6. 魔石
城下町にあるパン屋の二階。
風通しがいいようにと開けられた窓からそっと中に入ると小さな寝息を立てて眠る彼女の姿が見えた。
毎日見ていたとはいえ、近くで見るのは久しぶり過ぎて緊張しているのがわかる。
それにしても返されるとは思ってもみなかったと大きなため息を溢しながら手の中にあるそれに様々な魔石を同化させていく。
最高位の魔法使いだと崇められる存在になったことで開いた距離。
正直、位などに興味は欠片もない。
それでも魔力量を存在価値とするこの国に住んでいれば否応無しに求められる。
本当に面倒だと溢しながらナタリィの手当された頬のガーゼを外せば、残りそうなほどくっきりと付いた傷跡に手加減したことを後悔するほど怒りが込み上げてきた。
高位治癒魔法を唱えれば傷跡は残ることなく綺麗に治っていくのを見て安堵の息を吐く。
強化の終わった魔石を手にまた外されても困ると少し考え、何かを思いついたようだ。
「…二度と外せなくなるけど、怒らないかな。」
そっと魔石にキスをしてから彼女の首に付ければ、複雑な文字が浮かび上がり消えていく。

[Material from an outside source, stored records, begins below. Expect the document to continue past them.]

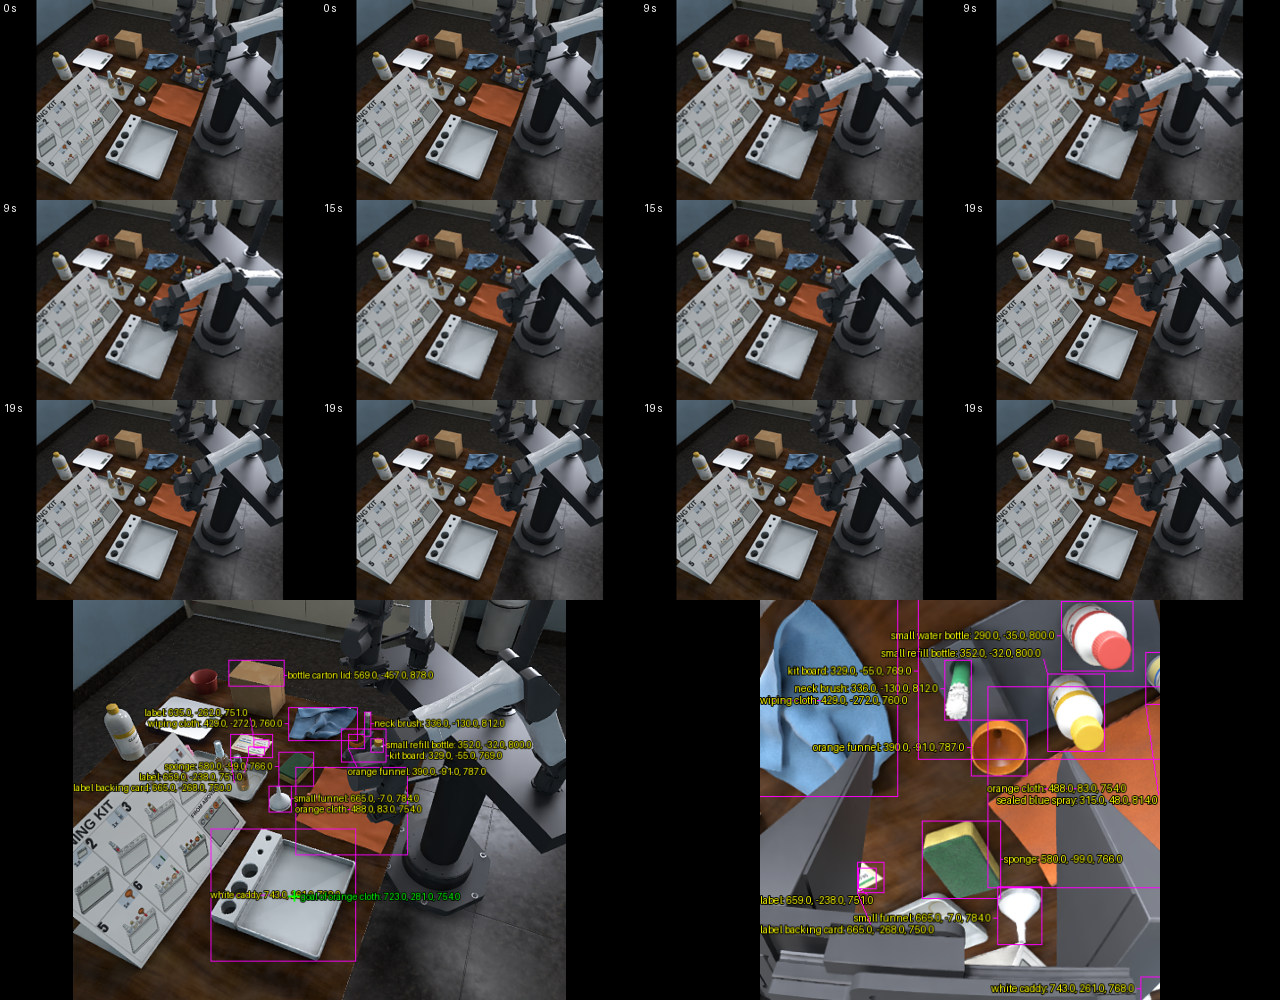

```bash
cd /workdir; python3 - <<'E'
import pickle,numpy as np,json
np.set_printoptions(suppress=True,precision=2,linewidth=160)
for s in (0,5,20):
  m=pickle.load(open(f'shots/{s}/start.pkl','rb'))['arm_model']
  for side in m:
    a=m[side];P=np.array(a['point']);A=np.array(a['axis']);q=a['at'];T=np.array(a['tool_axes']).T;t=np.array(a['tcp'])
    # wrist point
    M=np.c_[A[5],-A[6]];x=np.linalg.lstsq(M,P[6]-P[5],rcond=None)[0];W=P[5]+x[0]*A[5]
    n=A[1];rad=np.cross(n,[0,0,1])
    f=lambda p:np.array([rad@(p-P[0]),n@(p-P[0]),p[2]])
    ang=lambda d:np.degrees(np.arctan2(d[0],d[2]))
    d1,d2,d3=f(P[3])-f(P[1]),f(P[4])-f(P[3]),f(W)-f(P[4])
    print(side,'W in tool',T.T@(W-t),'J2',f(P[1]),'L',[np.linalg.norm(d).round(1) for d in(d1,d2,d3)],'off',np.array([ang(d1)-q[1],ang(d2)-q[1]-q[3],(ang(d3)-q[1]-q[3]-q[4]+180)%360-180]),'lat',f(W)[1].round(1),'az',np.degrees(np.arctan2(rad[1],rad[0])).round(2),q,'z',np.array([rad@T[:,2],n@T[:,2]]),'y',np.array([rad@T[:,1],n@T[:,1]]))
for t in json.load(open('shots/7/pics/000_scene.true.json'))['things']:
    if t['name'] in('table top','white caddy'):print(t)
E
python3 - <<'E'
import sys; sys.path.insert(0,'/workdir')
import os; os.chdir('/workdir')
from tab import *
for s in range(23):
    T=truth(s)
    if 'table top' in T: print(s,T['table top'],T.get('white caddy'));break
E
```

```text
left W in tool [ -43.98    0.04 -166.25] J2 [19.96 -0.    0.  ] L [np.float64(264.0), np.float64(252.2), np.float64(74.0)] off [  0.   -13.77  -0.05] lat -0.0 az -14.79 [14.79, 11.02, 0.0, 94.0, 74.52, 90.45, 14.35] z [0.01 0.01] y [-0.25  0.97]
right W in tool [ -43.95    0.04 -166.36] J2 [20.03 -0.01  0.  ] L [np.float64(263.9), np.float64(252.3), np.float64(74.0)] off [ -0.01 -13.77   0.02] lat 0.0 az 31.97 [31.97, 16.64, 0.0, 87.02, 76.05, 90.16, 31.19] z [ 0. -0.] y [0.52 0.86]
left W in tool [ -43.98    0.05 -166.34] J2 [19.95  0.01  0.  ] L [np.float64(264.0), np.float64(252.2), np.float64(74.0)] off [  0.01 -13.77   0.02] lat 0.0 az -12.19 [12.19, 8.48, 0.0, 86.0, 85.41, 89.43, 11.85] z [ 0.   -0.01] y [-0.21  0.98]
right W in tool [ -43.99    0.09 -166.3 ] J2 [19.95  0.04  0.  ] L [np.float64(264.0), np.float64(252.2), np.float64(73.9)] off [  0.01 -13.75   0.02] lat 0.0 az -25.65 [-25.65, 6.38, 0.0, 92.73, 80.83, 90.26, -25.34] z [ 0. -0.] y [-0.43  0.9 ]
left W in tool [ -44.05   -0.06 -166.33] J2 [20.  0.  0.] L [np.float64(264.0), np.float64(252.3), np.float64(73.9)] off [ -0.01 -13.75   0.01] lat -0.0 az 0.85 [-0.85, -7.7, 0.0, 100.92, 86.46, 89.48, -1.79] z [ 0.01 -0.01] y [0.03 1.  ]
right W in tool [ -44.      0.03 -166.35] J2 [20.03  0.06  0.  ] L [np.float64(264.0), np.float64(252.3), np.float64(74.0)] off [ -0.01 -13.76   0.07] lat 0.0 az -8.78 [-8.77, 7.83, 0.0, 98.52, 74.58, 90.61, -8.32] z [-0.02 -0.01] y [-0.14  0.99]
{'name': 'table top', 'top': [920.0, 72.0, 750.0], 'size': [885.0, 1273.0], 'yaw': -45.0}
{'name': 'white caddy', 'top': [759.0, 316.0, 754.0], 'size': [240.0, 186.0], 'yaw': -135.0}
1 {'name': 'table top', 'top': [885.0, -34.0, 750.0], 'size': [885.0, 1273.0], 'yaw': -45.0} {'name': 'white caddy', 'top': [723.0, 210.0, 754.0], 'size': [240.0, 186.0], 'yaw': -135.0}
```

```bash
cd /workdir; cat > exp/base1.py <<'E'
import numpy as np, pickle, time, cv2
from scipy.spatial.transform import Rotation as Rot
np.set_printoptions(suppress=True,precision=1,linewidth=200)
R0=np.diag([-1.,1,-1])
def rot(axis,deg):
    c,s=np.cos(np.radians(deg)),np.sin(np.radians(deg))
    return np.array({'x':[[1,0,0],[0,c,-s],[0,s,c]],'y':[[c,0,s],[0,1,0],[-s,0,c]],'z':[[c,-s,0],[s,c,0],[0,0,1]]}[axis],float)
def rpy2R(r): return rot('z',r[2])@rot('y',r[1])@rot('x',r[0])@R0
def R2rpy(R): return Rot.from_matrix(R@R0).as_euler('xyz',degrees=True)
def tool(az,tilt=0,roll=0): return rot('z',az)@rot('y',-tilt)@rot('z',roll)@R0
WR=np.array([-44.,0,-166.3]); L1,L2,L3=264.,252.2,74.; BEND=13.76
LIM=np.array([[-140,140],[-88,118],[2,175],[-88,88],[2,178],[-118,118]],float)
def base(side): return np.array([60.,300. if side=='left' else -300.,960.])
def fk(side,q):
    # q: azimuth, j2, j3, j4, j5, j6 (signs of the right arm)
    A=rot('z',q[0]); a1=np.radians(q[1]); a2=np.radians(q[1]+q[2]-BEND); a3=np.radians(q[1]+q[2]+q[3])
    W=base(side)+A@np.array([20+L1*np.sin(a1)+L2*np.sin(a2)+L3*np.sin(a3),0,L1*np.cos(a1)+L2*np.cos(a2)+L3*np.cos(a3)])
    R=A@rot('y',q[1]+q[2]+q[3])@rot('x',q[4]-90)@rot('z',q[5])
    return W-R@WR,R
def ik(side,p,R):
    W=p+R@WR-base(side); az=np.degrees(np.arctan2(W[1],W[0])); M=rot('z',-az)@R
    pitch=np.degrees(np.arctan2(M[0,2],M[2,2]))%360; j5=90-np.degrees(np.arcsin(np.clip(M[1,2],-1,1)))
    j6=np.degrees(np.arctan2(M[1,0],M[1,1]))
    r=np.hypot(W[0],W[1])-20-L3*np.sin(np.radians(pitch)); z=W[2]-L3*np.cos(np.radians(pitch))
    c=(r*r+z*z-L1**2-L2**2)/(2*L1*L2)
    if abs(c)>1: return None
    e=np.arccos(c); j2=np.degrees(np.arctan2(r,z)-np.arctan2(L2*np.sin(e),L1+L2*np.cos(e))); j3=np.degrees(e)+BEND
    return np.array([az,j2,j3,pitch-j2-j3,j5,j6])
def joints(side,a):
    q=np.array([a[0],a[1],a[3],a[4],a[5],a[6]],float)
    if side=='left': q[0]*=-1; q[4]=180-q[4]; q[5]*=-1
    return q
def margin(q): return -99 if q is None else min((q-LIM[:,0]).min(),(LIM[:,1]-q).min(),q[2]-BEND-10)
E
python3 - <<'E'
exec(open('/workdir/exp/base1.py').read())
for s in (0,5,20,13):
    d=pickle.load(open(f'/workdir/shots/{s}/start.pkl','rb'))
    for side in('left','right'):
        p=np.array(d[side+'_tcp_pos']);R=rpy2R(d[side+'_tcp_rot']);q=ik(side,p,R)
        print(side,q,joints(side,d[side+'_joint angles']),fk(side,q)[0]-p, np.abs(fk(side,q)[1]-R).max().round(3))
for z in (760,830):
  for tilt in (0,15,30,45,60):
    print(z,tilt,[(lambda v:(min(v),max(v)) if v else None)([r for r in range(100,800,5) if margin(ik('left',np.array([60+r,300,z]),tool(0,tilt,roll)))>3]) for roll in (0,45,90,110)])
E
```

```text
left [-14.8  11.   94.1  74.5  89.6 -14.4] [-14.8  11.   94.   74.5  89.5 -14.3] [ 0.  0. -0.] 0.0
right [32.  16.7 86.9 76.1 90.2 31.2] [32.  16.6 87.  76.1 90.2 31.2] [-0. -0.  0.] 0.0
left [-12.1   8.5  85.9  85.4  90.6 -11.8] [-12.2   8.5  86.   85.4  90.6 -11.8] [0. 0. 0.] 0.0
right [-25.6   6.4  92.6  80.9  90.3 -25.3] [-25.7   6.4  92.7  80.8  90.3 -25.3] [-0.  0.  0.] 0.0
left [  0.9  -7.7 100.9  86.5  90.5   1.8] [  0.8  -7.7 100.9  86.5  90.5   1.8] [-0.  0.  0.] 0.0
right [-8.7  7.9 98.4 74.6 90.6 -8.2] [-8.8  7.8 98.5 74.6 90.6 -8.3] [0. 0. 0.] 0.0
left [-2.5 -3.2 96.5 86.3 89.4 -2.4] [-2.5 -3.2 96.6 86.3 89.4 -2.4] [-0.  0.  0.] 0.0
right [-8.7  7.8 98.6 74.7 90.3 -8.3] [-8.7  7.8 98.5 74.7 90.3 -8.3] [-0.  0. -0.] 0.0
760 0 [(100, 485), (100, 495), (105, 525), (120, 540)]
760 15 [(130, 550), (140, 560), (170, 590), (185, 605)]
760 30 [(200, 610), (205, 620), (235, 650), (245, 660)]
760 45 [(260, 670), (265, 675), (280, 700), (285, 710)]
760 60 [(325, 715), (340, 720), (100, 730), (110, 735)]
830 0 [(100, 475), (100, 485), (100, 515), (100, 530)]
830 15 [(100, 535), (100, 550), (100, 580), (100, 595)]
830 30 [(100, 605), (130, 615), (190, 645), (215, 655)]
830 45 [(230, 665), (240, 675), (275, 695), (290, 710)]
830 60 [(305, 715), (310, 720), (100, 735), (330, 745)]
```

彼女はまだ自分の魔石を渡すということの意味をわかっていないのだろう。
だから封筒に入れて返すなんて酷いことができるんだと再びため息をこぼしていると窓からもう一人入ってくるのが見える。
銀色の短髪に金色の瞳。
長身の彼はにんまりと笑みを浮かべており、犬歯がよく目立つ。
「…ウルフラムか。」
「え?アントニオも返されたんだ。面白っ。」
「…他人事みたいに言うな。」
「いやー外された瞬間すぐにわかったくらいショックだった。」
「…そうだな。」
「で?何で外せない呪い掛けてるの。受け入れるかどうかはナタリィの意志だろ。」
「…そういうお前もそのピアスに掛けているのは何だ。」
「あれ、バレてた?」
ペロリと舌を出しながら眠っている彼女に近付くとピアス嵌められた魔石にキスを落としてから左耳にそっと付けていく。
複雑文字が浮かび上がったことに満足気な表情をしてから少し離れた位置の壁に凭れ掛かった。
「俺そろそろ限界なんだよね〜。ナタリィの居ない学園生活なんてクソほどつまらないし。」
「…同感だ。」
「それでさ、あのゴミに提案してみたわけよ。ナタリィを入学させられないかと思って。」
「…。」
「そしたらダメだって言うんだ。」
「…だろうな。」
「だから城の半分壊してきた。」
「…は?」
「そしたら陛下がOKって。最初から言えよって話だよね。」
「…それは脅しと言うんじゃないか。」
「ん?どの口が言うのかな〜。お前も人質取ってたくせに。」
「…記憶にないな。」
「まぁいいけど。それでさ、今から学校の寮まで連れてっちゃおうかと思ってるんだけどいいかな。」
「…両親の許可がいるだろ。」
「取ってあるよ。驚かせたいからナタリィには内緒にしてもらってるけどね。」
「…相変わらず用意周到だな。」
「というわけでしゅっぱーつ!」
パチンっという音ともに景色が変わっていくと広々とした豪華な作りの部屋へと移動していく。
眠っているナタリィはいつの間にかウルフラムの腕に抱かれ、気持ち良さそうに暖を求めて胸にすり寄ってくる。
「…変われ。」
「ヤダよ。OK貰った俺の特権!」
「…そんな特権はない。」
揉めながらも広いベッドに彼女を寝かせば冷たい布団に寒くなったのか小さく丸まってしまった。
「…炎。」
暖炉に向け呪文を唱えれば、薪に火がつき部屋の中を暖めていった。
彼女が目を覚ますまでここにいるようでソファーに腰掛けるアントニオに促されるように窓際の椅子に腰掛けたウルフラム。
視線はナタリィに向けられているが何か気になることがあるようで口を開いた。
「そういや、ここの部屋。ドレスとか装飾品が最初から相当量用意されてたんだけど。どういうこと?」
「…。」
「無言ってことはアントニオの仕業なわけね。どこから情報を得たんだか。俺もナタリィの似合いそうなドレスたくさん買ったのに入らなくて困ってるんだから。」
指で示す先には天井まで積まれた箱の数々。
買いすぎだという突っ込みを入れかけたが、ウォークインクローゼットから見える色とりどりのドレスに人のことは言えないと口を閉じる。
「ナタリィ、何ていうかな。久しぶりだから忘れてるなんてことないよね。」
「…どうだろうな。」
「えー!もし誰とか言われたら俺泣いちゃうかも。」
そんな事を溢しながら彼女が目を覚ますのを今か今かと待ち望むのだった。